The up and down mass matrices have twelve parameters,
we fix six of them so that the six quark masses can be correctly reproduced.
Further more we show that two real parameters can be chosen 
to be {\it any} value.
The remaining four parameters are obtained from the measurements of the
KM matrix.

This paper is organized as follows.
In section {\ref{sec:NNI}},
we review the NNI form of the mass matrices.
In section {\ref{sec:free}},
we separate out the two arbitrary degrees of freedom of the NNI basis.
These two degrees of freedom can be chosen implicitly and will not change any
observable.
In section {\ref{sec:epsf}},
we show how to separate the elements of quark mass matrices 
in terms of quark masses and dimensionless parameters on the NNI basis.

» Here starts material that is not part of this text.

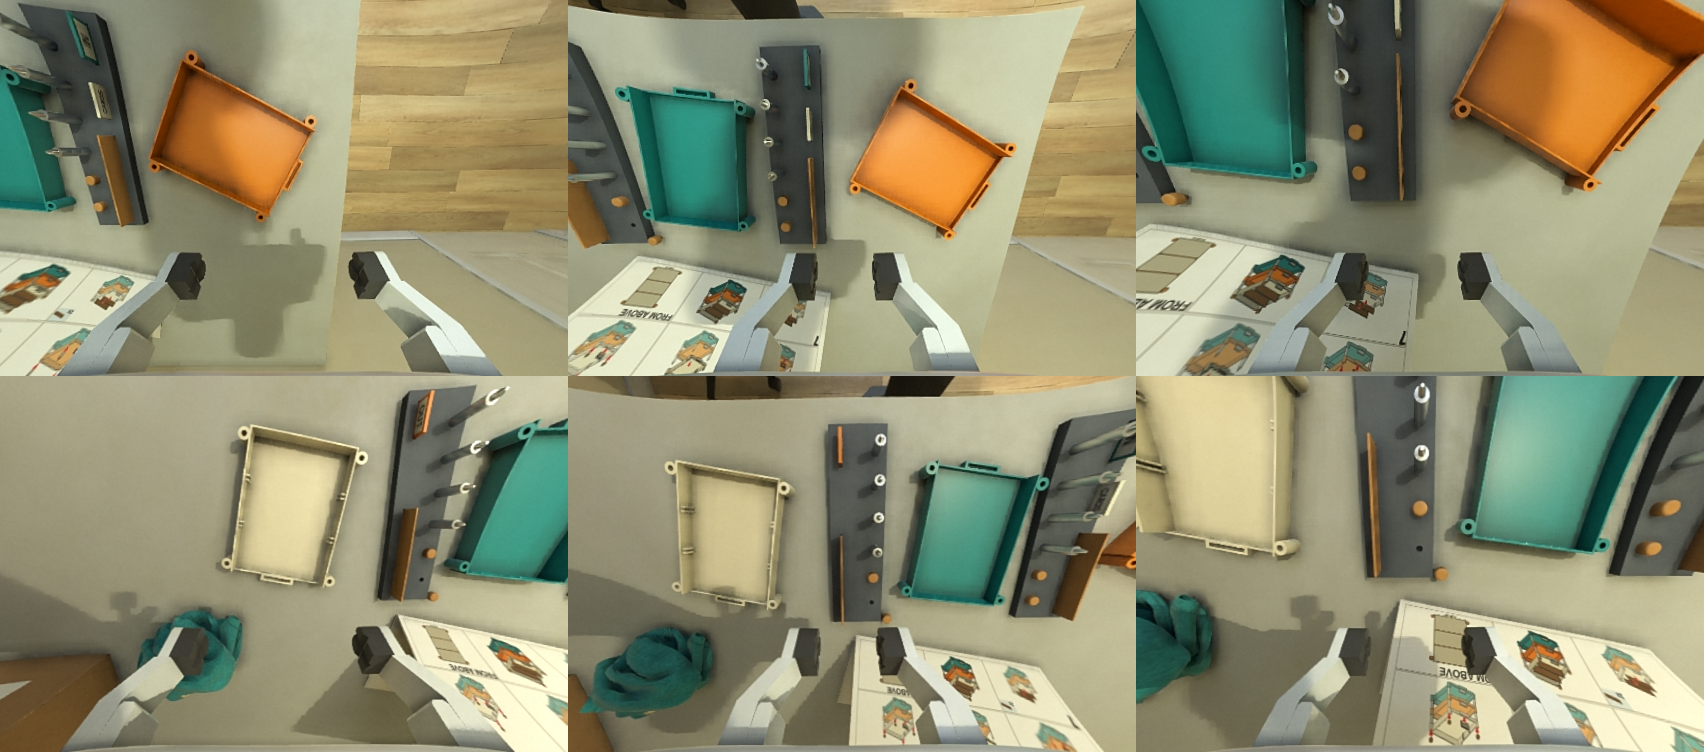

In section {\ref{sec:exact_KM}}, 
exact analytical calculation of the KM matrix is presented.
In section {\ref{sec:sum}},
we specialize our result to the Fritzsch $ans{\ddot{a}}tze$
and summarize our results.

\section{The Nearest Neighbor Interactions (NNI) Form}
\label{sec:NNI}
{\it NNI Basis}
\par
It has been shown that the arbitrary up and down
part $3\times3$ quark mass matrices can be simultaneously transformed into
the NNI form
without changing any observable quantities \cite{NNI}.
That is, this transformation itself does not change the values
of quark masses and the KM matrix elements.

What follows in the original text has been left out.